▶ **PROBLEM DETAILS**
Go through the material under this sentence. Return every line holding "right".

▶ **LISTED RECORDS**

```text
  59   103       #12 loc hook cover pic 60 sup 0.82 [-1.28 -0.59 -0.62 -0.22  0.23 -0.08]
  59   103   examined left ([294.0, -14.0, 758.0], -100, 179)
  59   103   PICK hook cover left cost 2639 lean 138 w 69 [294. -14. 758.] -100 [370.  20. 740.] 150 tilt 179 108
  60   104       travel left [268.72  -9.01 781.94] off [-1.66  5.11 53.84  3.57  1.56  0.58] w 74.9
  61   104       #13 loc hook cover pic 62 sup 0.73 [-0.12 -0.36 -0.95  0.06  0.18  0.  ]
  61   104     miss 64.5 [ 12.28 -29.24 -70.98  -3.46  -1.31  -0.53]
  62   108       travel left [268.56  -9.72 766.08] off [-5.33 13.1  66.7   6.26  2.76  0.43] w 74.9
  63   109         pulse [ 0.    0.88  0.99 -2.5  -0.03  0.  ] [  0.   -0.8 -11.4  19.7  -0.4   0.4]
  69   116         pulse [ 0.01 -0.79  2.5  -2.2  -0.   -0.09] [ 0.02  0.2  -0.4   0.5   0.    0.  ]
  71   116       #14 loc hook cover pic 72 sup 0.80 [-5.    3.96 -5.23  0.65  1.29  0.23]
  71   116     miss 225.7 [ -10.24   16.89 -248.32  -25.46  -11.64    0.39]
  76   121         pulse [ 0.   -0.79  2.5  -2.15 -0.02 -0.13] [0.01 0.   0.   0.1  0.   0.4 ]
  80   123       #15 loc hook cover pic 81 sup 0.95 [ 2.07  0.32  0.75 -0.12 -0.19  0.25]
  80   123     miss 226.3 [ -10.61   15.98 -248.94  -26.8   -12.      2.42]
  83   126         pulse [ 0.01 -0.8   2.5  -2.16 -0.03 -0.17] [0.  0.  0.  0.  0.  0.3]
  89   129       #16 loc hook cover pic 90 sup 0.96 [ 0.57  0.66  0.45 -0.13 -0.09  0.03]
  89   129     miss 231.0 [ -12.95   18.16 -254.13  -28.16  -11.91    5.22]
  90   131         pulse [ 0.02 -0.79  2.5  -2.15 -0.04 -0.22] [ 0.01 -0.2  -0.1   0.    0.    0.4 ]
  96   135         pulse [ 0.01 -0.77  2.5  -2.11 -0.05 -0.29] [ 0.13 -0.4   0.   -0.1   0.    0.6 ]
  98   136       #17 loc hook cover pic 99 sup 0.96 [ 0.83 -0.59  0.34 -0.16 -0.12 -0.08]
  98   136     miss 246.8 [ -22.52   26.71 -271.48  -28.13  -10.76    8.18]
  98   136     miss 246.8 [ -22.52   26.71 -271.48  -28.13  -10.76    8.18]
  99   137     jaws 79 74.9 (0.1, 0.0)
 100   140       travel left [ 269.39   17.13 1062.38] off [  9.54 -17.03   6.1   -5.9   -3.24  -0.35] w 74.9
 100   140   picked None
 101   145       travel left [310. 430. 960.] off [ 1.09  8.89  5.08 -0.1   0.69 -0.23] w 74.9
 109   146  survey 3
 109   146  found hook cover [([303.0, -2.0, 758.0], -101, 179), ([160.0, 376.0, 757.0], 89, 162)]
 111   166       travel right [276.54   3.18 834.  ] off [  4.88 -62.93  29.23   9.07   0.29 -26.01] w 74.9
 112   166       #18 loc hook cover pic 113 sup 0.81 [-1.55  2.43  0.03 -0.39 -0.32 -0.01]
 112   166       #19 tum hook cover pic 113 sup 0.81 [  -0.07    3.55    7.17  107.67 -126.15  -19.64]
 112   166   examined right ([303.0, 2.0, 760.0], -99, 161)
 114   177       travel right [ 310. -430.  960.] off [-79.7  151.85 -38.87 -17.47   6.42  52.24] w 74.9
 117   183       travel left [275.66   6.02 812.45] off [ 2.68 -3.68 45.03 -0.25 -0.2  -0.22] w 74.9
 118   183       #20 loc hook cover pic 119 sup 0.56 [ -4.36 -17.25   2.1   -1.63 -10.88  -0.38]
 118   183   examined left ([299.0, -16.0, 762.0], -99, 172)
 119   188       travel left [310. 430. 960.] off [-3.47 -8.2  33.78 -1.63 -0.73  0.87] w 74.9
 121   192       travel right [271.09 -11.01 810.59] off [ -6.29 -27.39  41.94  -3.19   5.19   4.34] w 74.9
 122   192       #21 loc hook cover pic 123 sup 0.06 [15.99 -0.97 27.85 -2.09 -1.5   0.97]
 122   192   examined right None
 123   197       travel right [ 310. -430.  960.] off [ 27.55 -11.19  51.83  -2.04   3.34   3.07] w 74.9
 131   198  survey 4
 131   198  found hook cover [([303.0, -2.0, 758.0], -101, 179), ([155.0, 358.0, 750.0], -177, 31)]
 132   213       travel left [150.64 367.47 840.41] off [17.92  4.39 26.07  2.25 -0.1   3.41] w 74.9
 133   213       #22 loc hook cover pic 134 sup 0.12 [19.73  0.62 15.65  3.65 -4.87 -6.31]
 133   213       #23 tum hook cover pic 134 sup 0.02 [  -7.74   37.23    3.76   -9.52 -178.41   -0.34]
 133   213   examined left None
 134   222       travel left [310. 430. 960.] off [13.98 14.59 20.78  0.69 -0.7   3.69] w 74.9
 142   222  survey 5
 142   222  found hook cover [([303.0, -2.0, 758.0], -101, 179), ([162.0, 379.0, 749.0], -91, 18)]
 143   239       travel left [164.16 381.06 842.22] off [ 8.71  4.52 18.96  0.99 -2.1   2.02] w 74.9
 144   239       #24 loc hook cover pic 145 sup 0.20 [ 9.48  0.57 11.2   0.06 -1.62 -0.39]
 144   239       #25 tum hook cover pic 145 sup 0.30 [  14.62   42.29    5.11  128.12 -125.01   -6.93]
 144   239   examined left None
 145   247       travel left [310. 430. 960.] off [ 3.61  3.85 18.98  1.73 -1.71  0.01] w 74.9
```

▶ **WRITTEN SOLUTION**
 111   166       travel right [276.54   3.18 834.  ] off [  4.88 -62.93  29.23   9.07   0.29 -26.01] w 74.9
 112   166   examined right ([303.0, 2.0, 760.0], -99, 161)
 114   177       travel right [ 310. -430.  960.] off [-79.7  151.85 -38.87 -17.47   6.42  52.24] w 74.9
 121   192       travel right [271.09 -11.01 810.59] off [ -6.29 -27.39  41.94  -3.19   5.19   4.34] w 74.9
 122   192   examined right None
 123   197       travel right [ 310. -430.  960.] off [ 27.55 -11.19  51.83  -2.04   3.34   3.07] w 74.9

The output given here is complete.